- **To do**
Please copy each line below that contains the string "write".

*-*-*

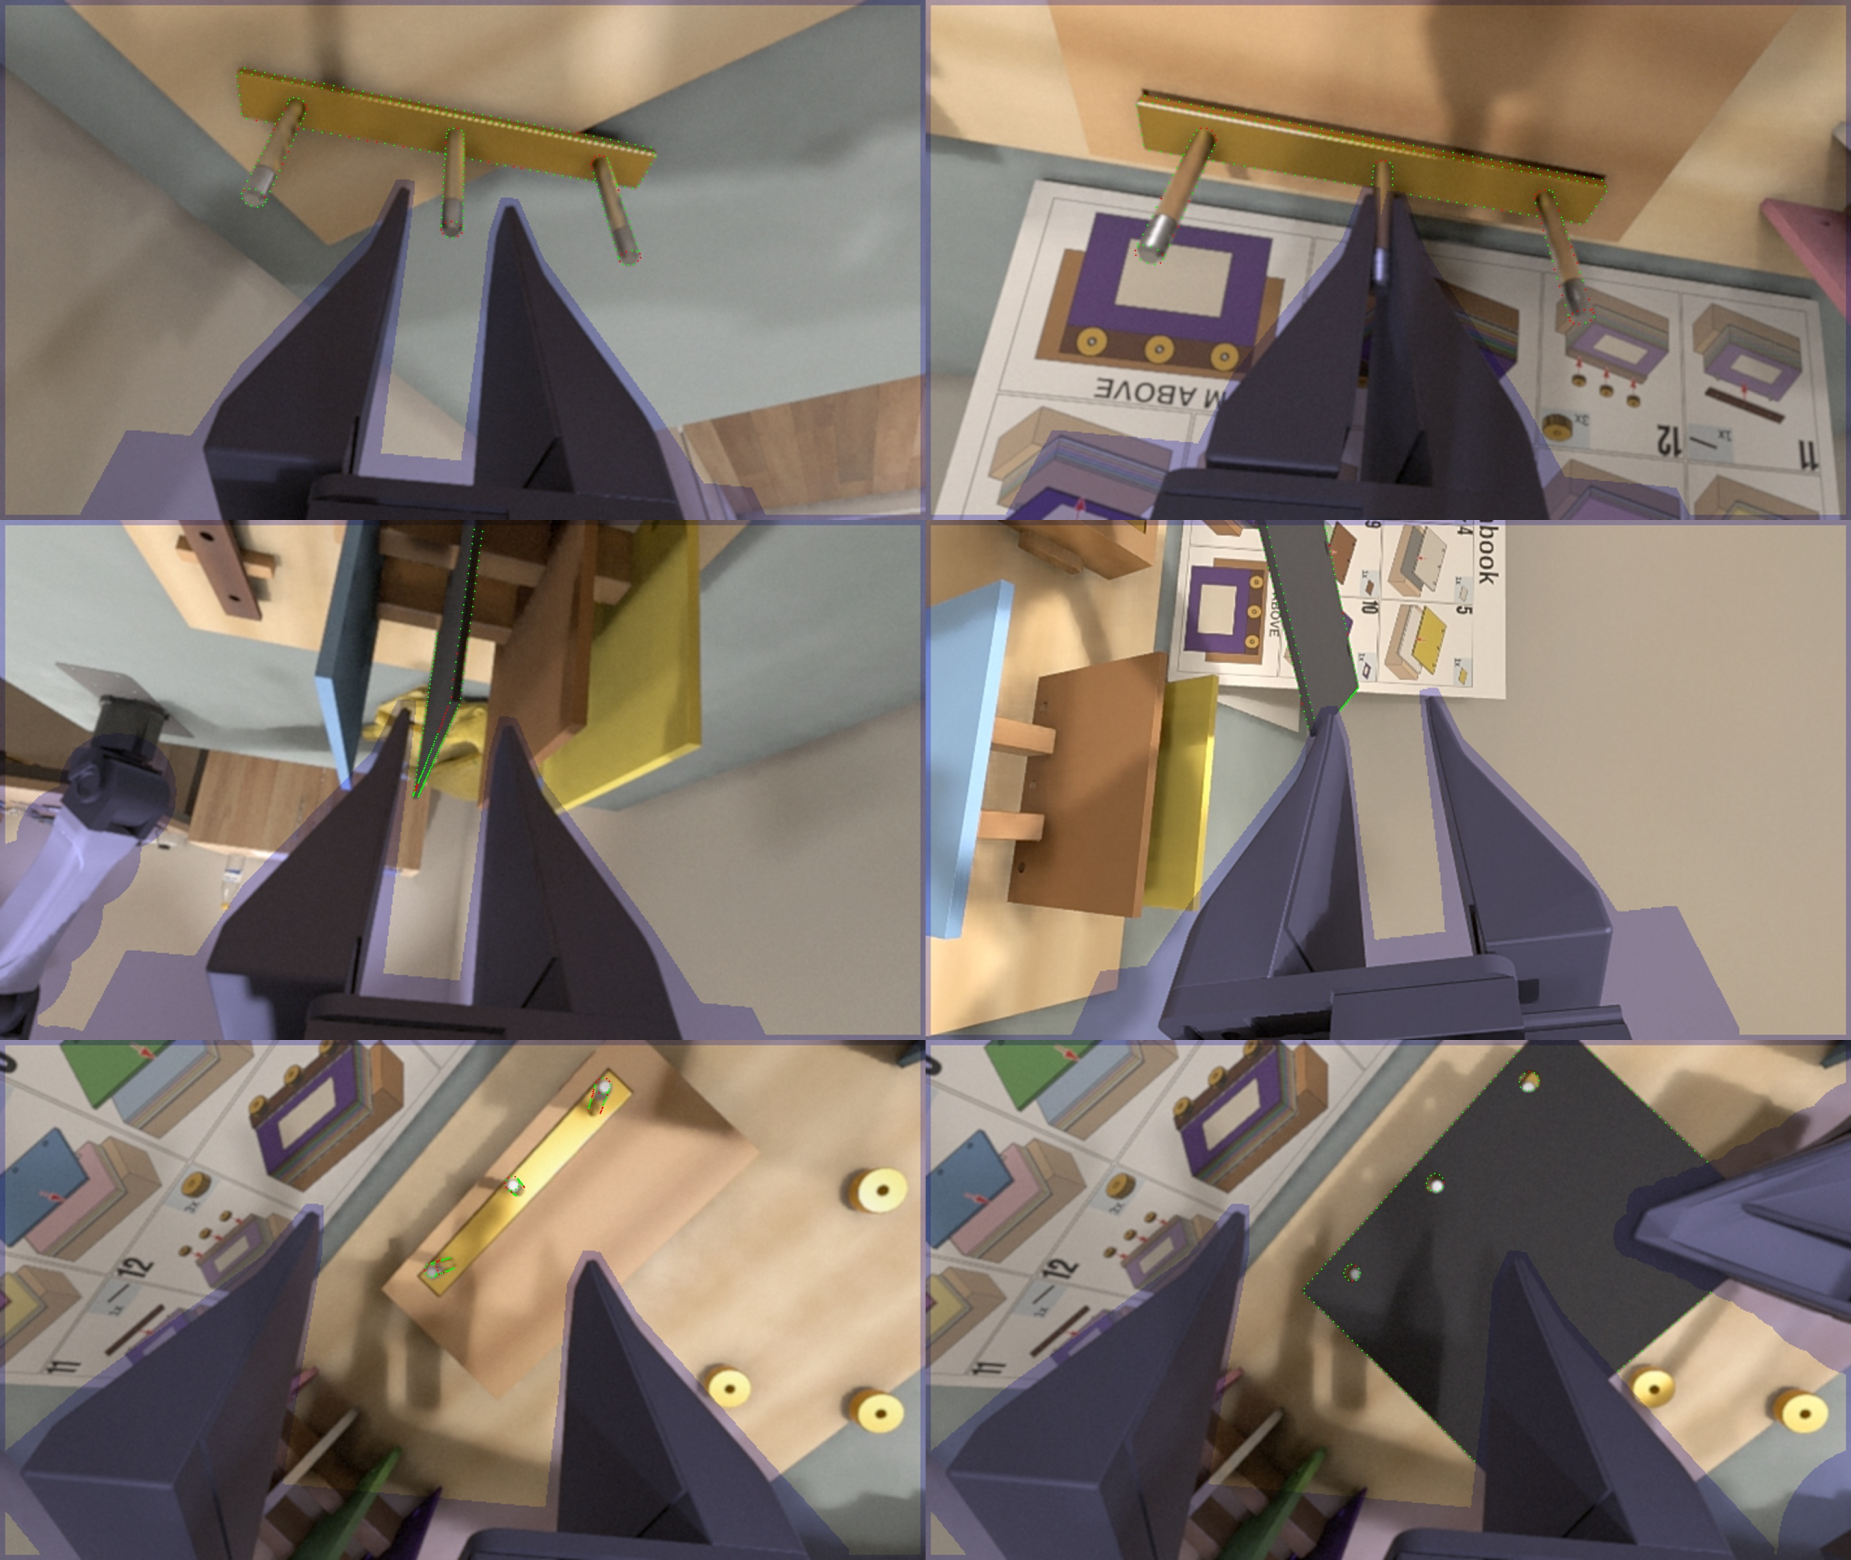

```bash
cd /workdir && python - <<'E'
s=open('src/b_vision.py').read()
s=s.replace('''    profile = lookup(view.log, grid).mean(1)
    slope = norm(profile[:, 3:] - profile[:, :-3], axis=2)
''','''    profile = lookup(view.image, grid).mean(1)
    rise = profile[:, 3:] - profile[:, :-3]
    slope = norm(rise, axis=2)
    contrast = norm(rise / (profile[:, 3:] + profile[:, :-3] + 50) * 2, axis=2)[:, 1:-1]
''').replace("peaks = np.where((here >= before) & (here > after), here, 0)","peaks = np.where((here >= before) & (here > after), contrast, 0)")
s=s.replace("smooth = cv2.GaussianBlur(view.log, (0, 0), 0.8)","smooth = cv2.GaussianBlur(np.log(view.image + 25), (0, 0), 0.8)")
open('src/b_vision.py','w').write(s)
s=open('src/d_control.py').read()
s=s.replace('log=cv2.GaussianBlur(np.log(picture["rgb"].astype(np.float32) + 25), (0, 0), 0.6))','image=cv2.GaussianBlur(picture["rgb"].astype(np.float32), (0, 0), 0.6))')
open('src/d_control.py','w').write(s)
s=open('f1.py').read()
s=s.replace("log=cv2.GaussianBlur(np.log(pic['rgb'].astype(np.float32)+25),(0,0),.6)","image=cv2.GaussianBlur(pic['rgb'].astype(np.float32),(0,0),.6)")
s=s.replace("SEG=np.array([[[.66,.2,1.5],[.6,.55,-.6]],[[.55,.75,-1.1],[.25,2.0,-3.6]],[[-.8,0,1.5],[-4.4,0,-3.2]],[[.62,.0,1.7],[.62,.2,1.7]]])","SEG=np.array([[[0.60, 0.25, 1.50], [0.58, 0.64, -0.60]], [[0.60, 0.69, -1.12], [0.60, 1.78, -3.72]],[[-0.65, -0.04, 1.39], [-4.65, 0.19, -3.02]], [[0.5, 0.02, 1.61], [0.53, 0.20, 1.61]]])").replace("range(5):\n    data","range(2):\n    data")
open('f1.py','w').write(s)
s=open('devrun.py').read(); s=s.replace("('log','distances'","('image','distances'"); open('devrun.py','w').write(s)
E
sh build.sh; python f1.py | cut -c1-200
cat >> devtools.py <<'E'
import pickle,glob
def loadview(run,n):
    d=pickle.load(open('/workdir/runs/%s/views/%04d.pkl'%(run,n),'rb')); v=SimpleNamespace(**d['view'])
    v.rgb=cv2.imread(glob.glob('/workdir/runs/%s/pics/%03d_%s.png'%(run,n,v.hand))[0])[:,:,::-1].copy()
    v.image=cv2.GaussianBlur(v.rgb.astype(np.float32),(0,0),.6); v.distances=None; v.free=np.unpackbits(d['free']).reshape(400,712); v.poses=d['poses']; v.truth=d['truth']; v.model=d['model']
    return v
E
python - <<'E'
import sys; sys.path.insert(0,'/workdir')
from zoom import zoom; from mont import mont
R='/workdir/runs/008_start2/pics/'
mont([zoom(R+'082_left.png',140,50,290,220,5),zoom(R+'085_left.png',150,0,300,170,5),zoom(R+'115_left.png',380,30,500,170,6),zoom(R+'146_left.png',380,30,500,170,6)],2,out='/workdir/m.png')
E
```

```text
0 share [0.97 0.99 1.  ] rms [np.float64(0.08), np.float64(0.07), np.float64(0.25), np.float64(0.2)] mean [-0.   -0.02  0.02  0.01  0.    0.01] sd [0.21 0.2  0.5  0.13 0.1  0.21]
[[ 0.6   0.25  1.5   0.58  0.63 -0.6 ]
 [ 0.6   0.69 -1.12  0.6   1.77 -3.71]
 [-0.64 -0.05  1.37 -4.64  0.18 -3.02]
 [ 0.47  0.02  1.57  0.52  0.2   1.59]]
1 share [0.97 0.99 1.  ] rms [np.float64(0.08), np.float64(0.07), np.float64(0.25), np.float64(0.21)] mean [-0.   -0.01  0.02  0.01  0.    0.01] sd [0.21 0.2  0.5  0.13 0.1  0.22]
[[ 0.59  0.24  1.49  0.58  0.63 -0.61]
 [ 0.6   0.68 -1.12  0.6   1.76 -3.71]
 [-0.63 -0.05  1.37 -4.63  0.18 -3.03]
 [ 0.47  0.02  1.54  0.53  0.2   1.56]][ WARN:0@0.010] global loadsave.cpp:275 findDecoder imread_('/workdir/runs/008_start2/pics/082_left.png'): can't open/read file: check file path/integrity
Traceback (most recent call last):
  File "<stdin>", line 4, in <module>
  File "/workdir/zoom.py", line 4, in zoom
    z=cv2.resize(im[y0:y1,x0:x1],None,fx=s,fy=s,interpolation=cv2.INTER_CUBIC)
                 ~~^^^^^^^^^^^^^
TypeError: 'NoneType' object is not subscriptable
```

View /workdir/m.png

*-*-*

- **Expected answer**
open('src/b_vision.py','w').write(s)
open('src/d_control.py','w').write(s)
open('f1.py','w').write(s)
s=open('devrun.py').read(); s=s.replace("('log','distances'","('image','distances'"); open('devrun.py','w').write(s)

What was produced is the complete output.